Volvimos a vernos una vez, me habló del hermano menor, muerto. Dijo: "Qué horror esa muerte, es abominable, nuestro hermano pequeño, nuestro pequeño Paulo".
Queda una imagen de nuestro parentesco: es una comida, en Sadec. Los tres comemos en la mesa del comedor. Ellos tienen diecisiete y dieciocho años. Mi madre no está con nosotros. El mira cómo mi hermano menor y yo comemos, y luego deja el tenedor, sólo mira a mi hermano menor. Le mira muy largamente y luego le dice de repente, muy calmadamente, algo terrible. La frase se refiere a la comida. Le dice que debe ir con cuidado, que no debe comer tanto. El hermano menor no contesta. El otro sigue. Le recuerda que los trozos grandes de carne son para él, que no debe olvidarlo. Si no, dice. Pregunto: ¿por qué para ti? Dice: porque es así. Digo: ojalá te mueras. No puedo seguir comiendo. El hermano menor tampoco. El espera a que el hermano menor se atreva a pronunciar palabra, una sola palabra, sus puños cerrados están prestos encima de la mesa para destrozarle la cara. El hermano menor no dice nada. Está muy pálido. Entre sus pestañas, el inicio del llanto.
Cuando muere es un día triste. De primavera, creo, de abril. Me telefonean. Nada, no me dicen nada más. Lo han encontrado muerto, en el suelo, en su habitación. La muerte llevaba ventaja sobre el final de su historia. En vida ya estaba acabado, era demasiado tarde para que muriera, era un hecho desde la muerte del hermano pequeño. Las palabras subyugantes: todo está consumado.
Ella pidió que los enterraran juntos. Ya no sé dónde, en qué cementerio, sé que en el Loira. Están los dos en la tumba, sólo los dos. Es justo. La imagen es de un esplendor intolerable.
El crepúsculo caía a la misma hora durante todo el año. Era muy corto, casi brutal. Durante la estación de las lluvias, durante semanas, el cielo no se veía, estaba cubierto por una niebla uniforme que ni siquiera la luz de la luna atravesaba. Durante las estaciones secas por el contrario el cielo estaba desnudo, despejado en su totalidad, crudo. Incluso las noches sin luna eran luminosas. Y las sombras se dibujaban por igual en los suelos, en las aguas, en los caminos, en los muros.
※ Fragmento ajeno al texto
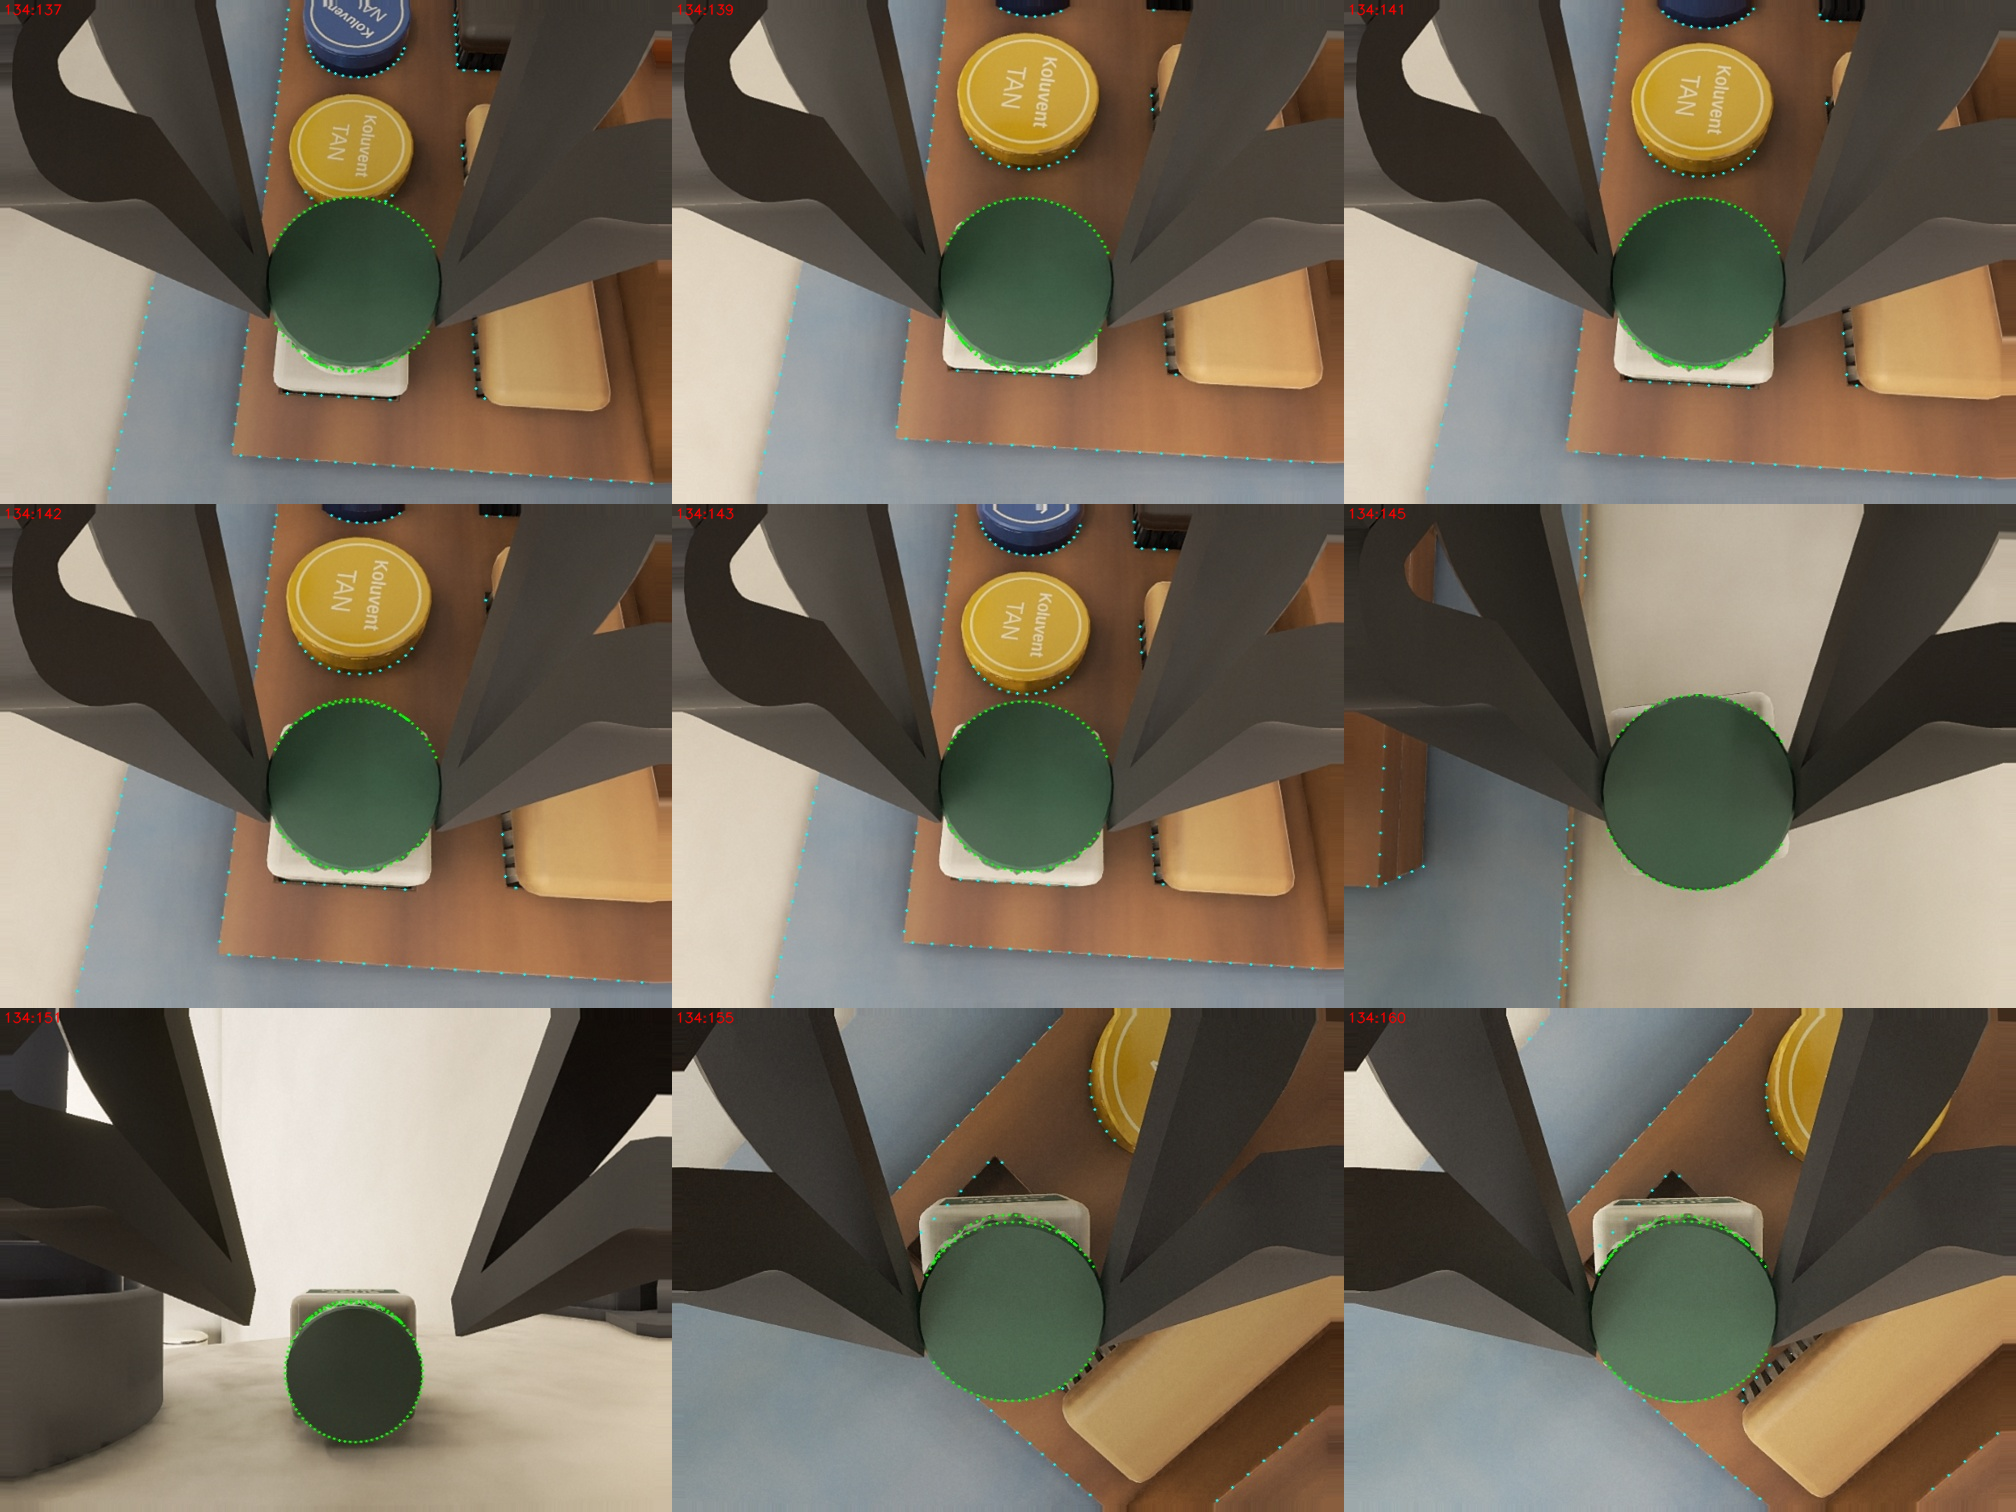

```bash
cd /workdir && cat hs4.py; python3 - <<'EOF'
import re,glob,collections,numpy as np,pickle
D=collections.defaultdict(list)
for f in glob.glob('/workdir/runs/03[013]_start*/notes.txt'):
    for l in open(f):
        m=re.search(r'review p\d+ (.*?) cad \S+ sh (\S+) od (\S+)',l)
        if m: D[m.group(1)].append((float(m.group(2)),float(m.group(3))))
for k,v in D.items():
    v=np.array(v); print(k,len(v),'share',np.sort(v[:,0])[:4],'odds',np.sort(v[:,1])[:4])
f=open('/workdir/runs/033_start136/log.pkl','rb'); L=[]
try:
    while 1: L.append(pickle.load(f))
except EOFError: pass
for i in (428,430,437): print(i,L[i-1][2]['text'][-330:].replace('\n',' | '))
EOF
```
Recuerdo mal los días. La luminosidad solar empañaba los colores, aplastaba. De las noches me acuerdo. El azul estaba más lejos que el cielo, estaba detrás de todas las densidades, recubría el fondo del mundo. El cielo, para mí, era esa estela de pura brillantez que atraviesa el azul, esa fusión fría más allá de cualquier color. A veces, en Vinhlong, cuando mi madre estaba triste, hacía enganchar el tílburi e íbamos al campo a ver la noche de la estación seca. Tuve esa suerte, la de esas noches, la de esa madre. La luz caía del cielo en cataratas de pura transparencia, en trombas de silencio y de quietud. El aire era azul, se cogía con la mano. Azul. El cielo era esa palpitación continua de la brillantez de la luz. La noche lo iluminaba todo, todo el campo a cada orilla del río hasta donde alcanzaba la vista. Cada noche era particular, cada una podía denominarse según el tiempo de su duración. El sonido de las noches era el de los perros del campo. Aullaban al misterio. Se contestaban de pueblo a pueblo hasta la total consumación del espacio y del tiempo de la noche.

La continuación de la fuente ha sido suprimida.